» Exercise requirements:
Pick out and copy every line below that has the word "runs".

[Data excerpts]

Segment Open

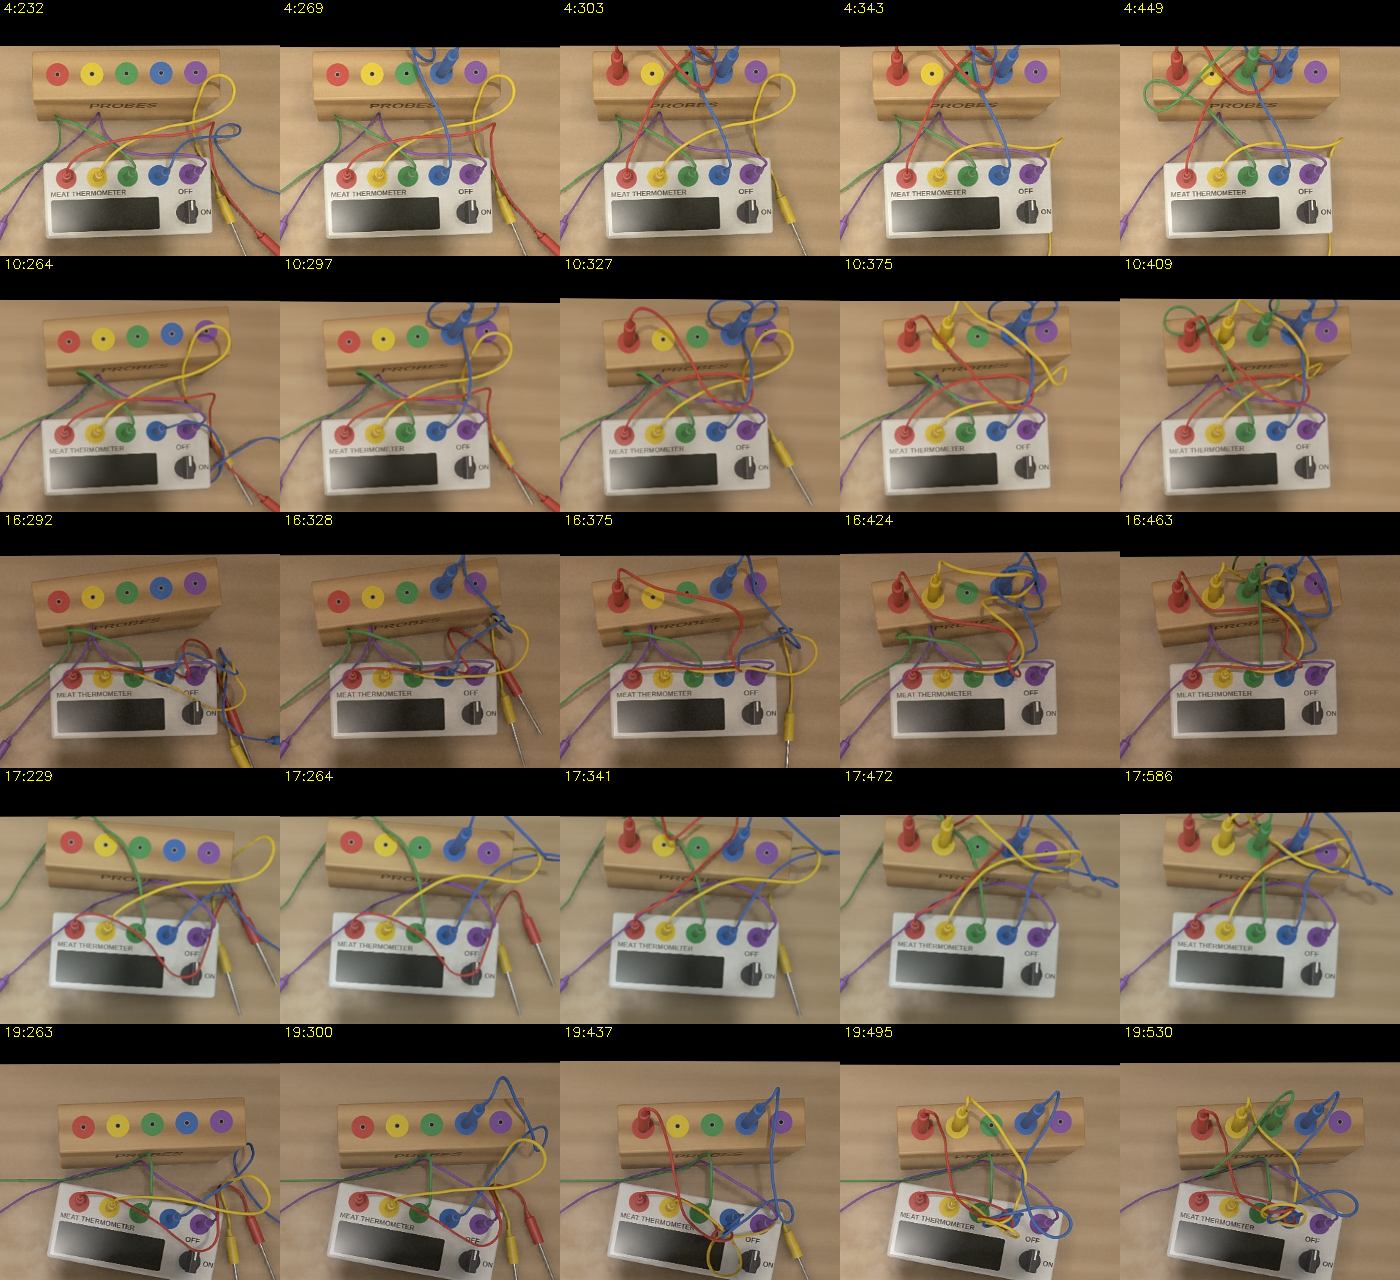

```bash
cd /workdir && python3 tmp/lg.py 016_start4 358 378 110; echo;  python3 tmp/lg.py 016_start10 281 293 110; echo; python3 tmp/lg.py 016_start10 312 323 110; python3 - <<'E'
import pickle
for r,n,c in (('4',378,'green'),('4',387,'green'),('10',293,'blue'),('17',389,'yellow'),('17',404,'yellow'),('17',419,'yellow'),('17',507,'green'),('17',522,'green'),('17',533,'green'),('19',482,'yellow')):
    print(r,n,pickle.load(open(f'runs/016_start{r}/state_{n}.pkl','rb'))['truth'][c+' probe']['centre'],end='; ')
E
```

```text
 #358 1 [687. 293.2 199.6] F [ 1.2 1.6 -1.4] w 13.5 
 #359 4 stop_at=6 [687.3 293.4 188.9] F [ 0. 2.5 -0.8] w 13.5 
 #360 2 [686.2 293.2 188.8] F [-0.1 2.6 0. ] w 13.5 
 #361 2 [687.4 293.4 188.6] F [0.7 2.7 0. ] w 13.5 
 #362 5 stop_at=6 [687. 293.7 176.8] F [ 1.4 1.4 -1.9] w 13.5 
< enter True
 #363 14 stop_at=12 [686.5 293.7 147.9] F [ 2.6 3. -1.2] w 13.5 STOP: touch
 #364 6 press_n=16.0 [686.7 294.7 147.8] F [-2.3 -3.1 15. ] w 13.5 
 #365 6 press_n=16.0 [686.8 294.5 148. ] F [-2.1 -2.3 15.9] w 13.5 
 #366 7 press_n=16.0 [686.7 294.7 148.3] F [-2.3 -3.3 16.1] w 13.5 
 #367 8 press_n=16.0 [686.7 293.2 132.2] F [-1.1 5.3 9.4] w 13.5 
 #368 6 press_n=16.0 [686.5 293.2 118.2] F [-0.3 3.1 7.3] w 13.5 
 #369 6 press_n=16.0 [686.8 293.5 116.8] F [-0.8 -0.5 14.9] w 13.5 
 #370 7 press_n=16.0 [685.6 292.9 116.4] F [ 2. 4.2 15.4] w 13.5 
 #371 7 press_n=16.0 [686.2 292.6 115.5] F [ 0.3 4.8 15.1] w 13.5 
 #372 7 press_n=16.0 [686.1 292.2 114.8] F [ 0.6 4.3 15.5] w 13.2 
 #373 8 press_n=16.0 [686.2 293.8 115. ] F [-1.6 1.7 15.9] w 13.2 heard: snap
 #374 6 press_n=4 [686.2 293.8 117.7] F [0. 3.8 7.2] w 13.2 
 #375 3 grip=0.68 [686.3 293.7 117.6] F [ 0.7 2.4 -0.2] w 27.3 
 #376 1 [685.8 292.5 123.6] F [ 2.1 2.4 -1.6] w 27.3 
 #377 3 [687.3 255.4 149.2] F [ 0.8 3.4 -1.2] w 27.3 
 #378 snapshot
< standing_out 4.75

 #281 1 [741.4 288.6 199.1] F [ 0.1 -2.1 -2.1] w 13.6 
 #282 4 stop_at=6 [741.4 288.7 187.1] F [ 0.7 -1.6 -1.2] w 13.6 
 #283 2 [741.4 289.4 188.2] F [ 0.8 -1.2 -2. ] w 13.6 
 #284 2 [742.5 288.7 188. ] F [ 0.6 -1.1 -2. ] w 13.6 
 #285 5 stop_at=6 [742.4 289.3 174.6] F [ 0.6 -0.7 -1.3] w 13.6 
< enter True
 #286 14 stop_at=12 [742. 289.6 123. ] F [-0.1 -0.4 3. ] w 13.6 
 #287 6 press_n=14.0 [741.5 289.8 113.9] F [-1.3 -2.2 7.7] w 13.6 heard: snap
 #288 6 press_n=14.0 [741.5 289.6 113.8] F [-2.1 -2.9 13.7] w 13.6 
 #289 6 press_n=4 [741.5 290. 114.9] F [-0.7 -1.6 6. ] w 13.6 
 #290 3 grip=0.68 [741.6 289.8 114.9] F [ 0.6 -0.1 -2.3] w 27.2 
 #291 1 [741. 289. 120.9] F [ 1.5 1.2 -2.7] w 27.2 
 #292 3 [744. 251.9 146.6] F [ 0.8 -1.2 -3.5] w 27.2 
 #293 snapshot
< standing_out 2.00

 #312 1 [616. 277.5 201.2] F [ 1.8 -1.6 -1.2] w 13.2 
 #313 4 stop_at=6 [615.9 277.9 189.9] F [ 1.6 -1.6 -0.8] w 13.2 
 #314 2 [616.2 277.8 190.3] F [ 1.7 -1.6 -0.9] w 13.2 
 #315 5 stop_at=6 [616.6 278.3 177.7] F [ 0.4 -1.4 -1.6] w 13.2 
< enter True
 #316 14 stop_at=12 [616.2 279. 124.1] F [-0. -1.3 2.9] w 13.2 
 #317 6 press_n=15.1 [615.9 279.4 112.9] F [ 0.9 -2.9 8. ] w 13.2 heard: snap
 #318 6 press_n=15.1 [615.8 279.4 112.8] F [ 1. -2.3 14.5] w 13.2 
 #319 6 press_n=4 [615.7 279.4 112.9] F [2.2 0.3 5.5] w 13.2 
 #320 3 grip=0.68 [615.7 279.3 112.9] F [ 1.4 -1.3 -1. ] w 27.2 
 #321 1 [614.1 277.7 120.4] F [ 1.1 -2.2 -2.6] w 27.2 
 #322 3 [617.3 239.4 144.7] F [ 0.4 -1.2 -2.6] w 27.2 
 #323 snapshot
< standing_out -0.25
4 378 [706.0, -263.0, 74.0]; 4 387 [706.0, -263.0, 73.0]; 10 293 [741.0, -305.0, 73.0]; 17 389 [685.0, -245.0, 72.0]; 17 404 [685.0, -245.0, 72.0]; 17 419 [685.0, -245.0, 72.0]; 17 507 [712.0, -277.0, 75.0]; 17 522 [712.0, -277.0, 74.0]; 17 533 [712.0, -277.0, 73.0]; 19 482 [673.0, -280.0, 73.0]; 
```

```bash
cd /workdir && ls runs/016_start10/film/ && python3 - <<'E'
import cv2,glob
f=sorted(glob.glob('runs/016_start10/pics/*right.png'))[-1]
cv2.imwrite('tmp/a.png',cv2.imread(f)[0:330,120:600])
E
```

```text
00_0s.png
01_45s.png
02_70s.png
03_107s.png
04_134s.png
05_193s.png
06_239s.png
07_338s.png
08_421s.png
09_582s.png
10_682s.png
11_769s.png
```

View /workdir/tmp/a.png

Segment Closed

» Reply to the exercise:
    print(r,n,pickle.load(open(f'runs/016_start{r}/state_{n}.pkl','rb'))['truth'][c+' probe']['centre'],end='; ')
cd /workdir && ls runs/016_start10/film/ && python3 - <<'E'
f=sorted(glob.glob('runs/016_start10/pics/*right.png'))[-1]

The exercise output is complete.